After brief introductions, one of the emissaries said, "You are the rightful king and we must ask you to come with us to the palace." The young man, either not believing them or from some other motive, such as realizing that they thought he was the son of the noble woman, rather than of the peasant woman, stuck his staff into the ground and replied, "I will only accept the throne if this stick takes root." Lo! the staff started to sprout, and thus Wamba accepted the throne.
A second tale has it that when the impasse was reached, Saint Leo, declaring that he had been given divine guidance, told the electors to seek out a farmer named Wamba. Messengers were dispatched to find the man. After some time, Wamba was found tilling a field.
Approaching the man, who was of mature years, one of the messengers said, "Leave your plough in the furrow", one of the messengers said, “for nobler work awaits you; you have been elected king of the Visigoths."

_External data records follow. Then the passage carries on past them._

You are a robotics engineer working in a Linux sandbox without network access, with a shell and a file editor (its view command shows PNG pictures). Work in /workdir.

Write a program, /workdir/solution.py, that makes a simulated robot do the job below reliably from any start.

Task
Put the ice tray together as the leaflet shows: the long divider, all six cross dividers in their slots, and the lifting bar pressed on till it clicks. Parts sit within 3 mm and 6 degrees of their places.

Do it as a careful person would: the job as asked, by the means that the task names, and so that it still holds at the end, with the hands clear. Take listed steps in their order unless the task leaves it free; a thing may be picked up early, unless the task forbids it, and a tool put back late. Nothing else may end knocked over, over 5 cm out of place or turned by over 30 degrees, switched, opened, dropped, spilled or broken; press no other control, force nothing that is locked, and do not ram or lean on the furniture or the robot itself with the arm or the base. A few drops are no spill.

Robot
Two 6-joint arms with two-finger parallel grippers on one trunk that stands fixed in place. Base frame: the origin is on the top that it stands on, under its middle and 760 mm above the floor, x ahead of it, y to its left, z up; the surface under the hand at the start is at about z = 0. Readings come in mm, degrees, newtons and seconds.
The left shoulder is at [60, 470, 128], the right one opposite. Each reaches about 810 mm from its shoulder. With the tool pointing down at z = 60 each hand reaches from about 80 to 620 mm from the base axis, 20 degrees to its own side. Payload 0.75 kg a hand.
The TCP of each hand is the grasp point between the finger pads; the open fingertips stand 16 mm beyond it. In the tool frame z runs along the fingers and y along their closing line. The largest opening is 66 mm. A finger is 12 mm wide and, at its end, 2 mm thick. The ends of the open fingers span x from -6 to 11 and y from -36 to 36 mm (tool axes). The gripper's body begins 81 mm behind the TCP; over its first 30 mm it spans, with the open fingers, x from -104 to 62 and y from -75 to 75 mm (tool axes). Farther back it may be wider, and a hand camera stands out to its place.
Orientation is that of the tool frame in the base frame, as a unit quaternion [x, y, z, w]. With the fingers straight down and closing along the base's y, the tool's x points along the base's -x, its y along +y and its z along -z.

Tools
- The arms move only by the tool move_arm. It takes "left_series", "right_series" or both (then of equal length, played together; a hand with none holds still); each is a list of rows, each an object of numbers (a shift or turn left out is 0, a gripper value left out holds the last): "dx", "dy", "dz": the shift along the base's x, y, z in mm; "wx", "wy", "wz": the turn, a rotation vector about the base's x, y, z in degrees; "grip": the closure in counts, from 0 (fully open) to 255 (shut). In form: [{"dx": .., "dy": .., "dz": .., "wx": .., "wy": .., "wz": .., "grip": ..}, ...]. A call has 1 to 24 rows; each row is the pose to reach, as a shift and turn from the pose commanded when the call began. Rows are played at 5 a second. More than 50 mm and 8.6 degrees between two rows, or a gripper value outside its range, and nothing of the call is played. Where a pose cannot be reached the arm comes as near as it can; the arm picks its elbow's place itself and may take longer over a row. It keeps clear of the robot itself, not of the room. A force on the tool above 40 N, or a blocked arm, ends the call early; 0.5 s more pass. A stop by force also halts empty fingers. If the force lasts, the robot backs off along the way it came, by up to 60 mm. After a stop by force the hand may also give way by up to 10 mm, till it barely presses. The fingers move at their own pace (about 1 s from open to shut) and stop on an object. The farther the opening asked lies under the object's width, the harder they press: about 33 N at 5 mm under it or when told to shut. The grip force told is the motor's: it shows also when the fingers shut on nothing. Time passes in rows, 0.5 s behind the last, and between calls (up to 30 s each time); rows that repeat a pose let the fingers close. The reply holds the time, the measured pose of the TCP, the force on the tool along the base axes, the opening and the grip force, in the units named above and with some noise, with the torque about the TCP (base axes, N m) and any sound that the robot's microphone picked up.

Wamba answered, "There is no nobler work. Seek elsewhere your king. I prefer to rule my fields."
Astonished, the messengers didn’t know what to do. They begged, pleaded, reasoned, and so forth, until, annoyed at their pestering, Wamba said, "I will accept the crown when the staff in my hand grows green again." And thrust it into the soil. At that, of course, the staff began to sprout leaves, and Wamba was trapped, though a variant of this legend says that he still tried to wiggle out of the deal, but was convinced to accept the throne when one of the nobles threatened to behead him if he refused.
Now, both legends have a lot of problems. For one thing when the king who died in 672 was not named Wamba, but Recceswinth (r. A.D. 649-672). For another, it’s not at all clear which of quite a number of saints named “Leo” was the “Saint Leo” of the second legend; in fact, none of them lived in Spain around the period in question.
The historical Wamba was a man of noble birth who was elected king on September 21, 672. The first year of his reign was spent in suppressing usurpers, and persecuting the Jews, whom he expelled from his kingdom. Over the next few years he consolidated the kingdom, annexing the territory of some smaller realms, and beat off raids by Moslem pirates from North Africa. Toward the end of Wamba’s reign these raids became increasingly frequent, while the Romanized Celtiberians who constituted the bulk of the population, proved increasingly restive under Visigothic domination, resisting heavier taxation and growing demands for military service. Finally another civil war broke out, during which Wamba was poisoned in 680, to be succeeded by Erwig (r. 680-687), a poor ruler who further weakened the kingdom, which in a generation would fragment in further civil war and then fall to the invading Moslems beginning in 711.